The Church of England parish church of St Lawrence is a Grade I listed building. It replaced an earlier structure in the 15th century (probably around 1470–1476), though the nave roof and clerestory, the north porch, and the tower and spire may have been added in the early 16th century. A west gallery for singers was installed in 1740 and there were further internal additions in the 1880s. The church contains a Monumental brass of John Twynyho (died 1485), set into his ledger stone on floor of north aisle. He, and his wife Agnes, acquired the manor of "Hallecourte" in Lechlade. This may have been the same property as "Butler's Court", a 4-yardland estate which in 1304 had been granted by John de Bellew to John Butler. John Twynyho of Cirencester was lord of Butler's Court in 1479.

There is a Baptist church on Sherborne Street which was built in 1817.

==Notable people==
- Reginald Arkell (1881–1959) was born in Lechlade. He went on to train as a journalist and then became a script writer and comic novelist who wrote many musical plays for the London theatre.

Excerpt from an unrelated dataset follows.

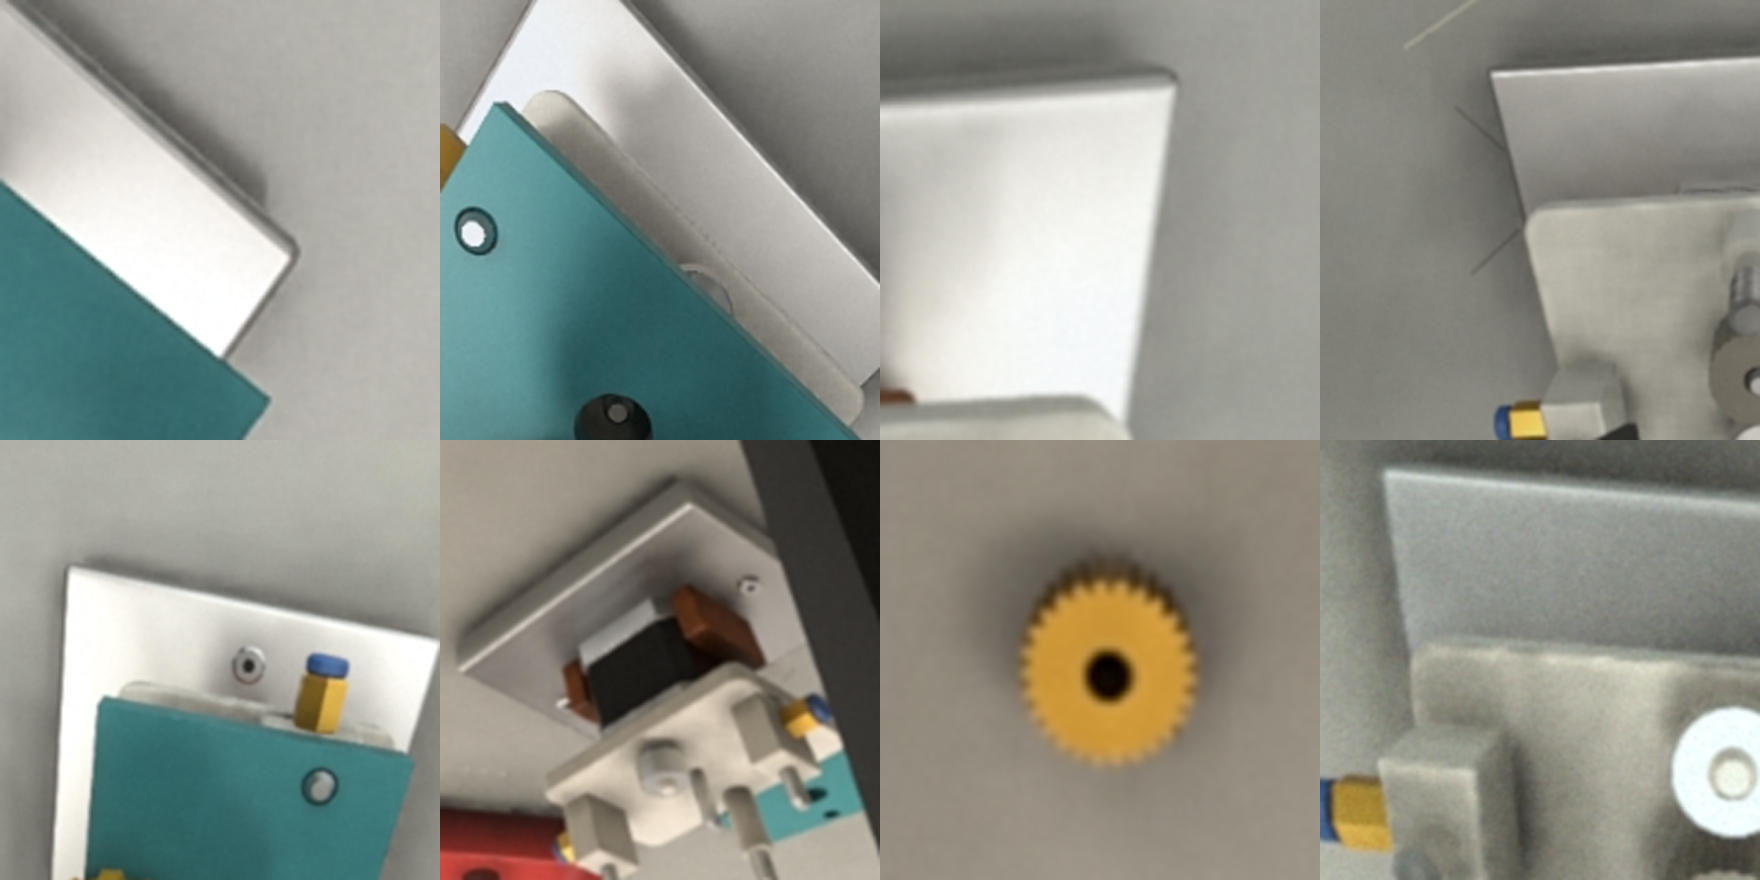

- Thomas Prence (1599–1673), emigrated to America in 1621 and was a co-founder of Eastham, Massachusetts, a political leader in both the Plymouth and Massachusetts Bay Colonies, and governor of Plymouth, Massachusetts (1634, 1638, and 1657–1673).
- Roman Bilinski (2004–) born in Lechlade to Polish Parents, and is a racing driver, previously competing in Championships like Formula 3, FRECA, Formula Regional European Championship.